By Anthony Cantor (University of Iowa PhD student)

Thanks to travel funds generously provided by my advisor, Aaron Stump, as well as the FLOC student travel grant, I was recently fortunate enough to spend a week in Oxford at FLOC 2018. Not only was it an enriching experience, but it was also my first time presenting research. Over the course of the pre-FLOC workshop weekend and the block 1 conferences I saw numerous thought-provoking and enlightening presentations, so I’d like to share some of the highlights here.

Term Assignment for Admissible Rules in Intuitionistic Logic
One of my favorites from my day at the Classical Logic and Computation workshop was Matteo Manighetti’s presentation of an extension of intuitionistic logic that supports admissible intuitionistic rules (with co-author Andrea Condoluci). He explained that if the provability of a formula A implies the provability of a formula B, then the rule A/B is admissible, and if the formula A→B is provable then the rule A/B is derivable.

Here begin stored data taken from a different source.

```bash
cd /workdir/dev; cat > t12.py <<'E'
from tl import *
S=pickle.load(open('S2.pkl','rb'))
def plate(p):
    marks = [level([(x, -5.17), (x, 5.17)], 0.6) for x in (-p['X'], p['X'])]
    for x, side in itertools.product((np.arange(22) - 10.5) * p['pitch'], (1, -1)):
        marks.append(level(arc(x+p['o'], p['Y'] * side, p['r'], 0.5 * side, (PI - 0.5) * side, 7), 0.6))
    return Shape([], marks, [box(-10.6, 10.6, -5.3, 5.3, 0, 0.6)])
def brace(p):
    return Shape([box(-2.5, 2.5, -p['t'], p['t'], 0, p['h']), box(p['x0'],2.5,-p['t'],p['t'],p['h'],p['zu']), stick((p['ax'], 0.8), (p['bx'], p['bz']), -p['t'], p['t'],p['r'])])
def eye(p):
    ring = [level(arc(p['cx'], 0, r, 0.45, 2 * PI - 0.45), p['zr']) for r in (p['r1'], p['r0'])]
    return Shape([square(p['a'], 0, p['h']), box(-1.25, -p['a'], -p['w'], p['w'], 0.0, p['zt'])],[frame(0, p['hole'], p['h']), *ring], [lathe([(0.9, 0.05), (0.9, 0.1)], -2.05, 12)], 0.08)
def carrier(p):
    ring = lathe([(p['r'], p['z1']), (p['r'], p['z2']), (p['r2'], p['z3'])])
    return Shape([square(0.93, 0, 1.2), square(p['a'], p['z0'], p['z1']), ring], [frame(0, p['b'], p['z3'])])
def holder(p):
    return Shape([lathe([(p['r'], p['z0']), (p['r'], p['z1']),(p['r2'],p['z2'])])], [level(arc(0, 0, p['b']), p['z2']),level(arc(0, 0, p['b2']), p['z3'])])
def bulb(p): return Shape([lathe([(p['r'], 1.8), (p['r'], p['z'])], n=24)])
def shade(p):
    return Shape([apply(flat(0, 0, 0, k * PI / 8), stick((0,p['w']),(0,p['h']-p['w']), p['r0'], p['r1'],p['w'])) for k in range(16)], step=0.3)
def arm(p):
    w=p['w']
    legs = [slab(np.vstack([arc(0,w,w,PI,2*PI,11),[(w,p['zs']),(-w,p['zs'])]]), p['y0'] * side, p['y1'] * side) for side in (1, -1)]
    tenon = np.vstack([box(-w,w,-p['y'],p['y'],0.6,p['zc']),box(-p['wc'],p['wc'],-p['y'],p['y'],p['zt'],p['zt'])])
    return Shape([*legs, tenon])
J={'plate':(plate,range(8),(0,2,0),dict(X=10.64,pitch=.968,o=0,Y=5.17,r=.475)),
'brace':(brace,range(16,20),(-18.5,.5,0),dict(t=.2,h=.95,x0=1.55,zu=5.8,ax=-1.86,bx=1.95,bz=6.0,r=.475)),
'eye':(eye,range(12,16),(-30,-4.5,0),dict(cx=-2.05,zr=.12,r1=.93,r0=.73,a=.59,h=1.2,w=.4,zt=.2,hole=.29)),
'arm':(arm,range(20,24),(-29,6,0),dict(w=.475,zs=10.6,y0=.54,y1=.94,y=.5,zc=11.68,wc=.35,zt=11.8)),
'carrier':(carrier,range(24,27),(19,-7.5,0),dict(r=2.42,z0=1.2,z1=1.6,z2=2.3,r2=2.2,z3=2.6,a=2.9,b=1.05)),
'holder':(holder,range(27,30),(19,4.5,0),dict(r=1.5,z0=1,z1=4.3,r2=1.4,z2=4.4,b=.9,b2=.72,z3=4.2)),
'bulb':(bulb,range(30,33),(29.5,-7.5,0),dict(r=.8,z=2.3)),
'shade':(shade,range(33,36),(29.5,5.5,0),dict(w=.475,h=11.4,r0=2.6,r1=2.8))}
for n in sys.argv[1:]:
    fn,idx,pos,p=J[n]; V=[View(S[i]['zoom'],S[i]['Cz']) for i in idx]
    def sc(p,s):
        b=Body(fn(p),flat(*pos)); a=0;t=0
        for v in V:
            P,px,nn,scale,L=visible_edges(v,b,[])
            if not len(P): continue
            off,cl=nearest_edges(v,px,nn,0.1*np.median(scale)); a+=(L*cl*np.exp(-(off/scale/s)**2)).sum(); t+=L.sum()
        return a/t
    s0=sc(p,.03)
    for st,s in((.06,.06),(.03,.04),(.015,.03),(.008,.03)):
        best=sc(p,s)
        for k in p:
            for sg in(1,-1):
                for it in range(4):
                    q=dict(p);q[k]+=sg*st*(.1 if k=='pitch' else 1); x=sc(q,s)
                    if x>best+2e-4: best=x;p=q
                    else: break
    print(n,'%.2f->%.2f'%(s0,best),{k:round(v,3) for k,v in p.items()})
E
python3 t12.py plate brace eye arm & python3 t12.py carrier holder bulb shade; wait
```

As far as I can tell, these definitions express the difference between meta-theoretic implication and object implication. In classical logic every admissible rule is derivable, but this is not the case in intuitionistic logic: apparently the rule ¬A→(B∨C) / (¬A→B)∨(¬A→C) is admissible but not derivable (this is called “Harrop’s rule”). Manighetti continued by describing an extension of intuitionistic logic obtained by adding axioms corresponding to the admissible rules, and a corresponding Curry-Howard term assignment. I’m really looking forward to reading this paper when it appears in the workshop proceedings because I’m very curious about the details of some of the proofs of theorems that Manighetti claimed during the presentation: one was the disjunction property, and the other he called a “classification” lemma. At the moment I’m quite interested in these sorts of proofs because I’m currently working with Aaron to prove a logical constructiveness result.

Proof Nets and Linear Logic
While at FLOC I attended two great presentations on the subject of proof nets: a presentation on proof nets for bi-intuitionistic linear logic by Willem Heijltjes, and a presentation on a new type of proof nets for multiplicative linear logic by Dominic Hughes. These two presentations caught my interest because of the logic under consideration in the former (bi-intuitionistic logic), and the concept of canonicity in the latter (these two topics relate to research I’ve been working on with Aaron).

Regardless of their potential relevance to my research interests, I’m happy to have attended these presentations because they both had a common property that taught me a lesson about designing slides: when possible, omit words (especially sentences) from a slide. Both of these presentations did a good job of focusing my attention on a particular point of the slide (usually some part of a proof derivation). Throughout the conference I often got lost because I was trying to read sentences on slides instead of focusing on the speaker. By omitting unnecessary words, these presentations kept my eyes on the right part of the slide, and my ears on the speaker. Interestingly, the two presentations differed greatly in terms of the their depth. Heijltjes’ presentation contained a lot details and examples, and Hughes’ stayed extremely high level.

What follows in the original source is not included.